What is the risk of developing diabetes as a result of taking statins?
You have just read that statins, a type of cholesterol-lowering medication, are linked to higher diabetes rates. The facts are concerning, but it's important to understand what statins are and why they're prescribed before making any decisions about your own health.
While the research shows statin use to higher diabetes rates, it's important to keep in mind that the absolute risk of developing diabetes while taking a statin is still relatively low. And for many people, the benefits of taking a statin outweigh the risks. If you're concerned about the potential link between statins and diabetes, talk to your doctor about your individual risk factors and whether a statin is right for you.
Studies don't usually address the different types of statins, and whether you develop diabetes depends on many other factors - especially your lifestyle and diet. Because drugs always have side effects, it always comes down to weighing the benefits against the risks.
How does this affect you?
According to scientific studies, the risk of developing diabetes is between 9% and 120% higher with long-term statin use than with non-statin users. Statins have also been linked to other problems in the body and brain, such as the development of Parkinson's disease. This is not surprising, since cholesterol is the precursor of all steroid hormones and bile acids, and our brains have the highest level of cholesterol in the body, about 20% of total body cholesterol.
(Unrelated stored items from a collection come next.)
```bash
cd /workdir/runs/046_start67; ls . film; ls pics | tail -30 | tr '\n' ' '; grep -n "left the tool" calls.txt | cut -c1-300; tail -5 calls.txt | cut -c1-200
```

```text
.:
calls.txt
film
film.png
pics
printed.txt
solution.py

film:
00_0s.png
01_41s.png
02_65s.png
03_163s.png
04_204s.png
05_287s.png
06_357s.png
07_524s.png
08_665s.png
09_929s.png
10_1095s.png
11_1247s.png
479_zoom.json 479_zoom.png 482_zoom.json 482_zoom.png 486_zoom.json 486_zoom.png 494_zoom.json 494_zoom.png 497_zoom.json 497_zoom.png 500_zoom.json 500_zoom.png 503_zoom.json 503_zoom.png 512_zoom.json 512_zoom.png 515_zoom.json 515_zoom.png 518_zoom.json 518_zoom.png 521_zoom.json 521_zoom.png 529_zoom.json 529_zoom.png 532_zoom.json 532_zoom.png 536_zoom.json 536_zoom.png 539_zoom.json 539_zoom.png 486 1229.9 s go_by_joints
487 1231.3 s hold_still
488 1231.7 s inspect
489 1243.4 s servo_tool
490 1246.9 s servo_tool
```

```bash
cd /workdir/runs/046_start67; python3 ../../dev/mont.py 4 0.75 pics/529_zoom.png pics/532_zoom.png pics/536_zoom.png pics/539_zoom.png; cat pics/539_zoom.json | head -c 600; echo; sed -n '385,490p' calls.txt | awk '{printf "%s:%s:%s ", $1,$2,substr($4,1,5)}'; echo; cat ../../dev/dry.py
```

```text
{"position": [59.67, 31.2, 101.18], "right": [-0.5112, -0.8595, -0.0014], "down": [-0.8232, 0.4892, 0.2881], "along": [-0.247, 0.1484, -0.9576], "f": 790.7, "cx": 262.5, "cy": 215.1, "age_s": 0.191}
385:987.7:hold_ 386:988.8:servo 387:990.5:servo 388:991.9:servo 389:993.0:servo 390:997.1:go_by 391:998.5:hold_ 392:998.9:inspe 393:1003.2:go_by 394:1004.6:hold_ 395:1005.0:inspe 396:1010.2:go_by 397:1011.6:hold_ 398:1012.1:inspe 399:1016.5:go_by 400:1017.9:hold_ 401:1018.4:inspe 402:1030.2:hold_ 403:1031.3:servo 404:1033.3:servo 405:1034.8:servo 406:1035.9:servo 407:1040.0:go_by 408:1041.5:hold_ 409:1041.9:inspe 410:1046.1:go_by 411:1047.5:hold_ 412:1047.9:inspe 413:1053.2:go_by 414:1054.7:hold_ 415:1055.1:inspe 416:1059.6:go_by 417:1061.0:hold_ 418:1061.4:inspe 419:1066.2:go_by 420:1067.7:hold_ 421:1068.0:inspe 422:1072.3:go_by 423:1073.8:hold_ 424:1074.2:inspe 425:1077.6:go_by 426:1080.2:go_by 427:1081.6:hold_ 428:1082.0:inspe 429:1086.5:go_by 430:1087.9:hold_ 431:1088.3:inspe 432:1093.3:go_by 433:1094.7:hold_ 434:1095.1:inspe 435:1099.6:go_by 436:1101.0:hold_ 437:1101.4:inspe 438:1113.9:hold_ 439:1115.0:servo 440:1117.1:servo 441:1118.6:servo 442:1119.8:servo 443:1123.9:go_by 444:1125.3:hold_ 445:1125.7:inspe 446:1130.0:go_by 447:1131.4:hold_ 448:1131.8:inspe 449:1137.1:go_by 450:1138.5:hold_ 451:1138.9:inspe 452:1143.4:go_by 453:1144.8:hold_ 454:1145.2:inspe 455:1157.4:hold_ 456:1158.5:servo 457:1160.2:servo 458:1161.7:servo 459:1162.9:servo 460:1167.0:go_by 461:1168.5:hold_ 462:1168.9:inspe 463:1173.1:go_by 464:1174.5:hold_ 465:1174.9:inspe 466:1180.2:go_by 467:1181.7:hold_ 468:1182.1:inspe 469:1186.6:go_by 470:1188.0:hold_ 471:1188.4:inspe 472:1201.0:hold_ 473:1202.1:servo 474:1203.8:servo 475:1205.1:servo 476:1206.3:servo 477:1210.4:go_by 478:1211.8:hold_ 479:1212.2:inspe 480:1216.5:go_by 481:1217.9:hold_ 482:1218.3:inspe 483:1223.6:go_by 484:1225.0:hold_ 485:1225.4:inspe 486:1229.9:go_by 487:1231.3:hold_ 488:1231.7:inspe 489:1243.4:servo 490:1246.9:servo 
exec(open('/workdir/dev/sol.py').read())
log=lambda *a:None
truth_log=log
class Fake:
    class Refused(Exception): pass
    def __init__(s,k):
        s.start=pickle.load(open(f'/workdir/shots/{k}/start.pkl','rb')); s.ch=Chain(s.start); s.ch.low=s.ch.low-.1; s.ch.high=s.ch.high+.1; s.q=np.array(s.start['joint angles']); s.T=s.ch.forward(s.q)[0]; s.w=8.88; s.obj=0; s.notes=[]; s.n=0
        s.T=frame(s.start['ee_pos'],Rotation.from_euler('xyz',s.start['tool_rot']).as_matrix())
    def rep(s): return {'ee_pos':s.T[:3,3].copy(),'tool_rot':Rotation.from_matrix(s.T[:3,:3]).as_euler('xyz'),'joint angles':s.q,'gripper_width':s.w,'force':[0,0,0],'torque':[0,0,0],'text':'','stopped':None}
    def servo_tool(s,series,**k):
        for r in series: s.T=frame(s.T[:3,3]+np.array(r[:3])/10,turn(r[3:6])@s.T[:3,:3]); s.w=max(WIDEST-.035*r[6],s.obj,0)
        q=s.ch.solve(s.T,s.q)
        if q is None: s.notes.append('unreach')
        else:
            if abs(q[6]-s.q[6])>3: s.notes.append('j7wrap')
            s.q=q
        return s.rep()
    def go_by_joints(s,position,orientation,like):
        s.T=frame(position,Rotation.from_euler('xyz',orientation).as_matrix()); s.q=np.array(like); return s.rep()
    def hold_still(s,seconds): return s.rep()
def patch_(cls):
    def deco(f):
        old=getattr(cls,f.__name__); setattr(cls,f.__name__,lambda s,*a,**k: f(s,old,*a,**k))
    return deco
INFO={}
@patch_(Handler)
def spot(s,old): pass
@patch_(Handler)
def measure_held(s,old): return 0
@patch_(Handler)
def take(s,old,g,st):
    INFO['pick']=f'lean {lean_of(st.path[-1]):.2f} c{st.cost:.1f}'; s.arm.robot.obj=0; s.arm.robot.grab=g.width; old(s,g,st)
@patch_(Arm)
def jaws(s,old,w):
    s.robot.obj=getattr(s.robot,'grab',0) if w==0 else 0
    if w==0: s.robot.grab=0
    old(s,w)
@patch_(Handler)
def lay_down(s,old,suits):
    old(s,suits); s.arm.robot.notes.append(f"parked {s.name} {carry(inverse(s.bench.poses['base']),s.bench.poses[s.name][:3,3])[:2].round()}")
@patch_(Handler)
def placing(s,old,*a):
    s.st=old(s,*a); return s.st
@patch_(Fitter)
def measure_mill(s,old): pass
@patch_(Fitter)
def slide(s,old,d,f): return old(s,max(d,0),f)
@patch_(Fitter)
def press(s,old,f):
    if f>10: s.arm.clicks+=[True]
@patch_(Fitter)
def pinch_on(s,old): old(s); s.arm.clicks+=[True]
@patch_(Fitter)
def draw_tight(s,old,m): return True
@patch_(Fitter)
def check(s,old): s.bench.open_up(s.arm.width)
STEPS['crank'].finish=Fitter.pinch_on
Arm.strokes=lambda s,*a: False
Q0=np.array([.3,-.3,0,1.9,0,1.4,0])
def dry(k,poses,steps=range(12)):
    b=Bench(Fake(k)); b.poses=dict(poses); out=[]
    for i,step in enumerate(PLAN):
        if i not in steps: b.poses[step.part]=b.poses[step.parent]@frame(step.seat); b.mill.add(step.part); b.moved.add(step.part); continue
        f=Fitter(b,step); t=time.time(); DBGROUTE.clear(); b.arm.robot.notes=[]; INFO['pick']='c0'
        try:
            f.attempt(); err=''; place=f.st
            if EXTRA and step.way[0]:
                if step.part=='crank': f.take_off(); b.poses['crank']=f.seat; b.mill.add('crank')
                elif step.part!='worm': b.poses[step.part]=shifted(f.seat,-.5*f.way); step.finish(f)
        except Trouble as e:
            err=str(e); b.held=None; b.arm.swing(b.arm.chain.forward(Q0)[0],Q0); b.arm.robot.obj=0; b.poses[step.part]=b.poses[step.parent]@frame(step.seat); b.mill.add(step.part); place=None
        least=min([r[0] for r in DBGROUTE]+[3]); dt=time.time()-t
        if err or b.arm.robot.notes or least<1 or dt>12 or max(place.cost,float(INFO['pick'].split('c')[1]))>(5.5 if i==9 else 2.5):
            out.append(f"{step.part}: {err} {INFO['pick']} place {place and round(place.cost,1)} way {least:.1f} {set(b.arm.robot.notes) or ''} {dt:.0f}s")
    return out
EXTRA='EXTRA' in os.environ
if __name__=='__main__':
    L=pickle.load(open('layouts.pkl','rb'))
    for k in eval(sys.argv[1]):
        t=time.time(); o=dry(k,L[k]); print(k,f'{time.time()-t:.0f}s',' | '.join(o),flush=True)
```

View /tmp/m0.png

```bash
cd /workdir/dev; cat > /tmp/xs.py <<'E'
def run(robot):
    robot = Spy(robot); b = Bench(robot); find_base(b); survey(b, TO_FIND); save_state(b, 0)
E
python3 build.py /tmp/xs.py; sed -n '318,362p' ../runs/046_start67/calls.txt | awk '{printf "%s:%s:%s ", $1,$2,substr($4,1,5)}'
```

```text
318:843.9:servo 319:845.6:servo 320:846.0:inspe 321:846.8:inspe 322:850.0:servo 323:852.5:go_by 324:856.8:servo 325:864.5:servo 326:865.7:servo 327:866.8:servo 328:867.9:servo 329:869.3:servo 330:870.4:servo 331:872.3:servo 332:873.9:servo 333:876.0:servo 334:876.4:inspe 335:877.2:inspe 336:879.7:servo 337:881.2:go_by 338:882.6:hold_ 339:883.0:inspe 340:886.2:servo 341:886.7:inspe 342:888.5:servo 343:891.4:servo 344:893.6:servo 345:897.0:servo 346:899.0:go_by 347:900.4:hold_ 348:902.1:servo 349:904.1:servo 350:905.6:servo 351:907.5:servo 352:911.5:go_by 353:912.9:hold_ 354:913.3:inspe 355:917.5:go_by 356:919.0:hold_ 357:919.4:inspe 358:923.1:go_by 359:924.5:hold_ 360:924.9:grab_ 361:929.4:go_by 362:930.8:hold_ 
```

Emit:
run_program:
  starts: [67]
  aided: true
If you are considering stating or stopping statins, it is important to discuss the potential risks and benefits with your doctor who specializes in lifestyle medicine before changing your treatment regimen.
Doctors and health coaches who are following the scientific advances in treating cardiovascular disease through behavioral changes understand the benefits of a healthy lifestyle and will suggest lifestyle changes along with your medications - weight management, exercise, smoking cessation and a healthy diet as key elements.
Better options for lowering cholesterol
Your body needs cholesterol, but the high LDL levels are often associated with cardiovascular health issues that the statin medications address.
It's clear that healthy habits including restful sleep, healthy diet, exercise, and low alcohol consumption lowers considerable the risk of cardiovascular disease incidents.
The Mediterranean Diet and Ornish Diet have both been shown highly beneficial and are increasingly recommended for their health benefits. Following a plant-based diet has been shown to reduce risk of CHD (coronary heart disease) by 65% and stroke reduction by 40%.
In fact, the reports from doctors and health coaches using the Habinator Coaching Platform that they can get their patients off the statins in as little as six weeks when they start following the principles of lifestyle medicine. Since lifestyle modifications are the most important component of cardiovascular disease prevention, it should always be considered first before considering pharmacological interventions such as statins.
Statins are prescribed to people with high cholesterol and cardiovascular disease to lower their cholesterol and reduce their risk of a heart attack or stroke.
Because our bodies and brains need cholesterol to function optimally, the risk of cholesterol building up in the arteries and causing blockages is a concern that must be always considered on an individual basis.
The scientific consensus is that statins are associated to an increased risk of diabetes, but the benefits usually outweigh the risks. It is important to discuss with your doctor whether a statin is a right choice for you because it can be life-saving. If you and your doctor decide that a statin is right for you, be sure to stay active and eat a healthy diet - both of which can help reduce your risk of developing type 2 diabetes.
There are also alternatives to statins that addresse the root cause of the problem that is the high LDL cholesterol that is caused by lifestyle factors such as sedentary lifestyle, sleep quality, and poor eating habits.